I’m not as naturally exuberant as Muthu 2 or David about CS/Econ day, but I believe it and ML day were certainly successful.
At the CS/Econ day, I particularly enjoyed Toumas Sandholm’s talk which showed a commanding depth of understanding and application in automated auctions.
For the machine learning day, I enjoyed several talks and posters (I better, I helped pick them.). What stood out to me was number of people attending: 158 registered, a level qualifying as “scramble to find seats”. My rule of thumb for workshops/conferences is that the number of attendees is often something like the number of submissions. That isn’t the case here, where there were just 4 invited speakers and 30-or-so posters. Presumably, the difference is due to a critical mass of Machine Learning interested people in the area and the ease of their attendance.

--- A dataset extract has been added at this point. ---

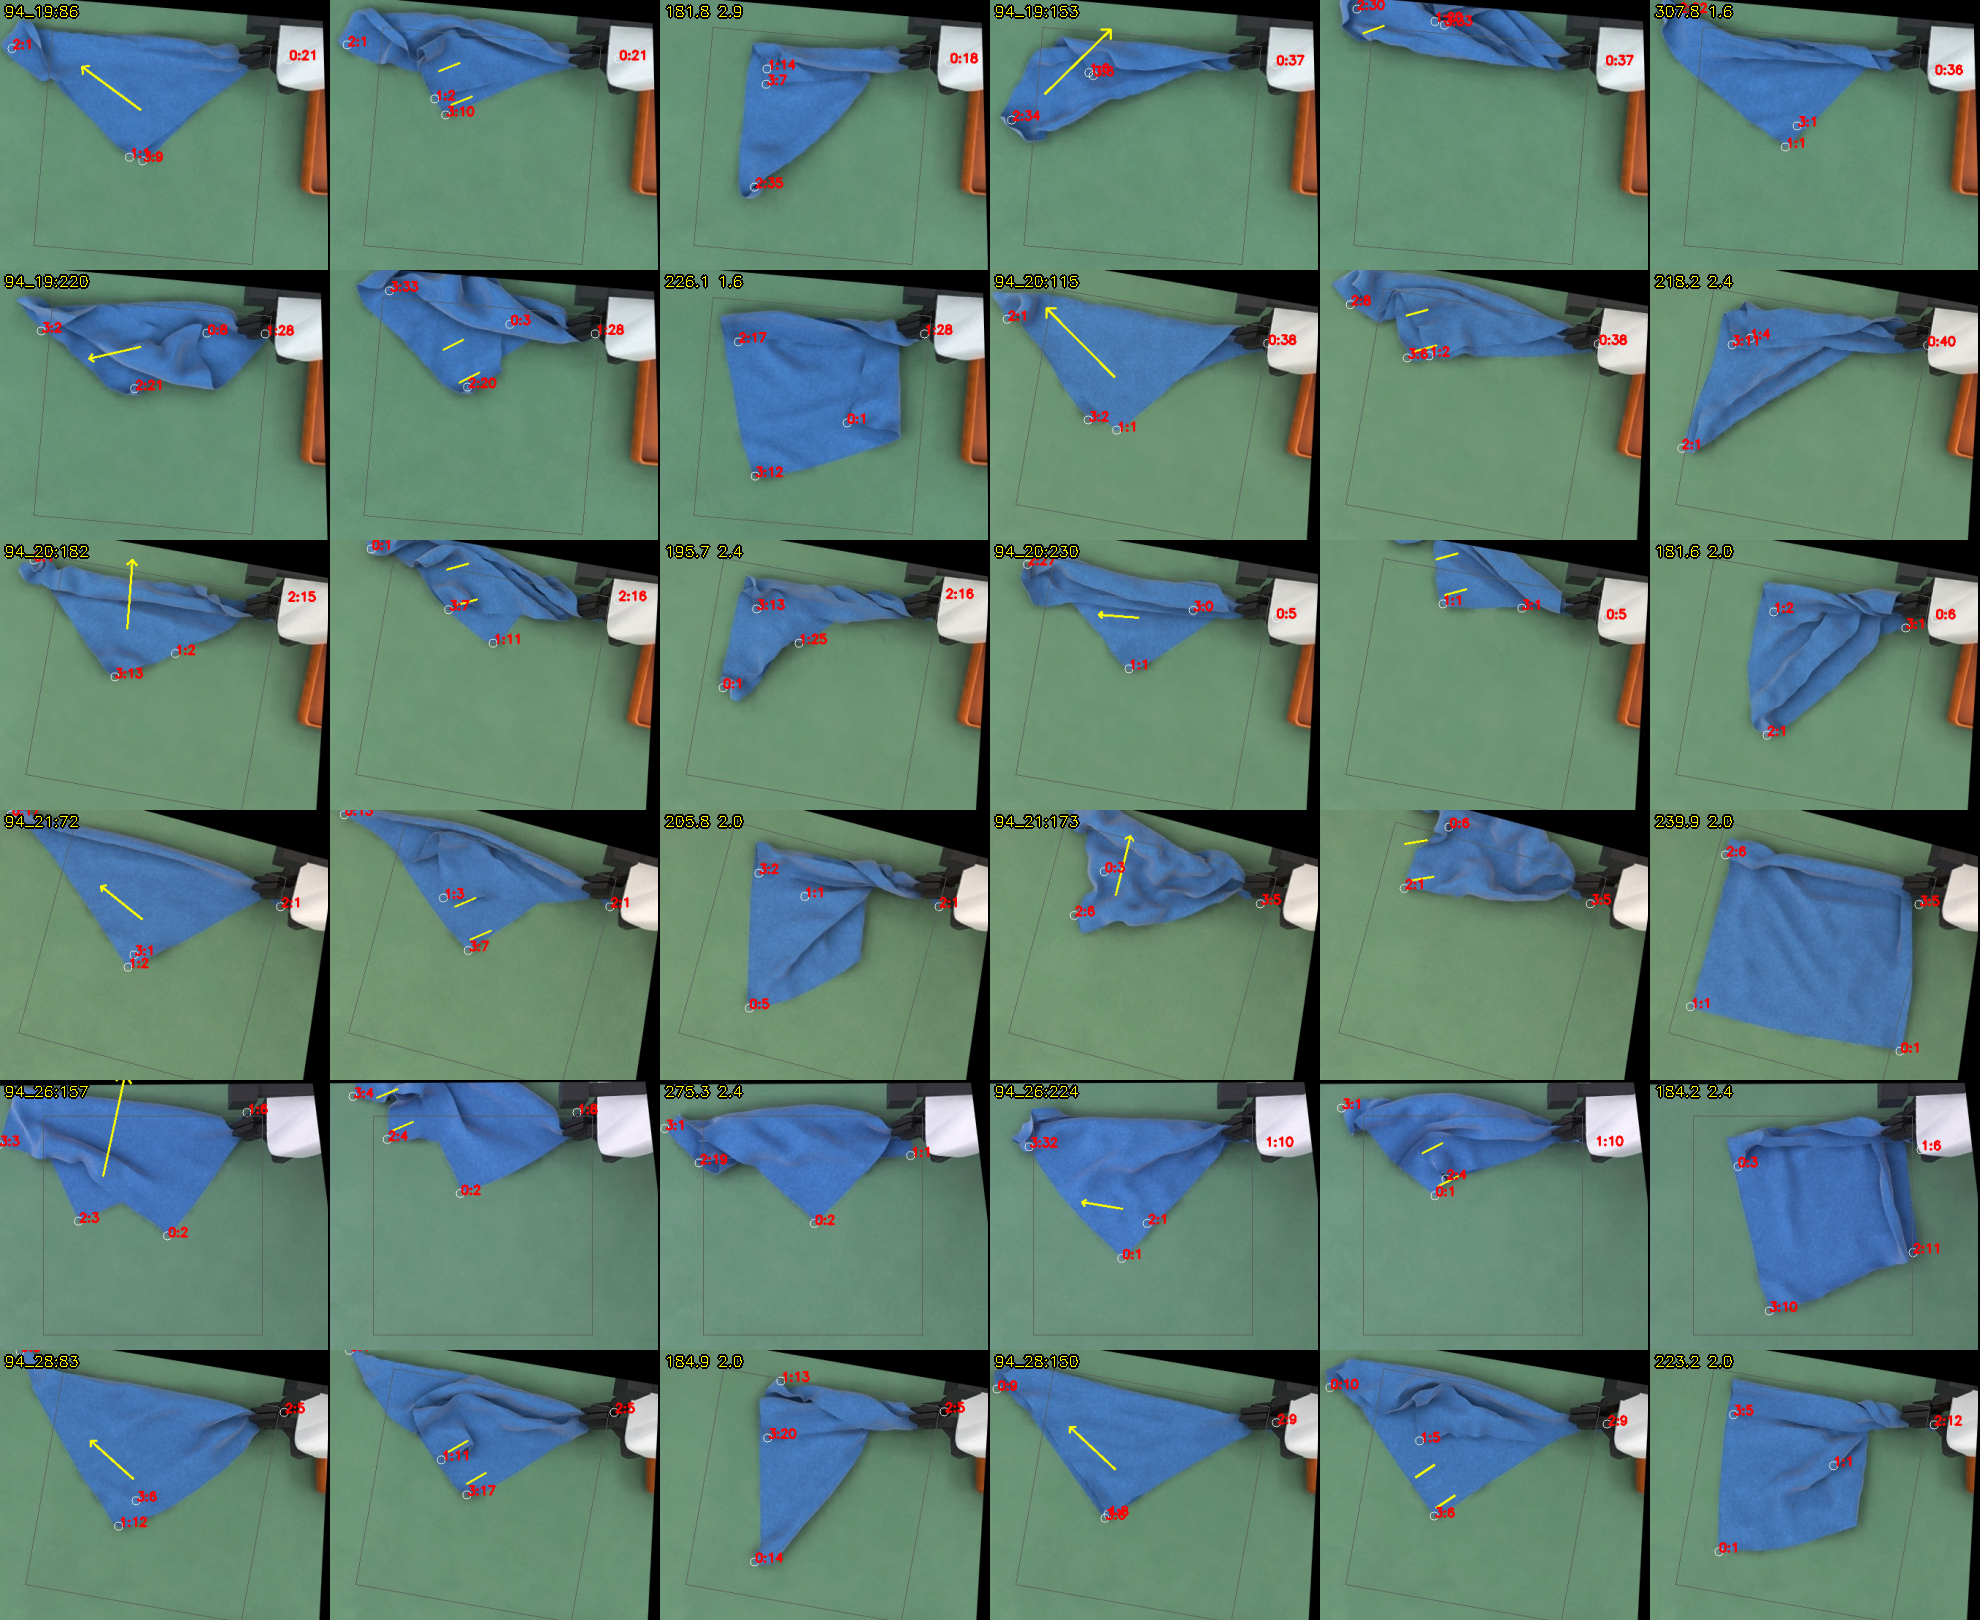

Are there other areas where a local Machine Learning day would fly? It’s easy to imagine something working out in the San Francisco bay area and possibly Germany or England.
The basic formula for the ML day is a committee picks a few people to give talks, and posters are invited, with some of them providing short presentations. The CS/Econ day was similar, except they managed to let every submitter do a presentation. Are there tweaks to the format which would improve things?
Another event of similar quality is the student-run NESCAI colloquium. While it spans all fields of AI, I would say the majority of presentations are machine learning related. NESCAI invites more student presentations than ML day, so it typically runs parallel tracks. Tutorials are also available. Due to the nature of NESCAI, tutorials are typically given by senior graduate students.
I really enjoyed the NY ML Day, too. Thanks for helping organize it. I was stunned by the number of participants and posters, and the overall quality of the presentations. Not to mention the stunning view from the 40th floor.
The diversity of interests and the theory/practice balance was nice, too.
I think good participation in the poster session was largely due to three factors: the 2-page submission format, allowing previously or to-be published work, and the day-trip nature of the workshop. The barrier to submission didn’t require committing to a trip to Vancouver or writing a novel 8-page paper.
I was surprised how much I enjoyed the students’ speed talks (5 minutes each or so); I hate the speed format at speech confs like ICSLP. It’d have been nice to have all the posters present, because standing by my poster, I didn’t see as much as I’d have liked.
Overall, a slightly earlier start and a morning break would’ve been nice — the session before lunch was brutally long. But then I only went one stop on the subway rather than commuting here from Princeton or Cornell!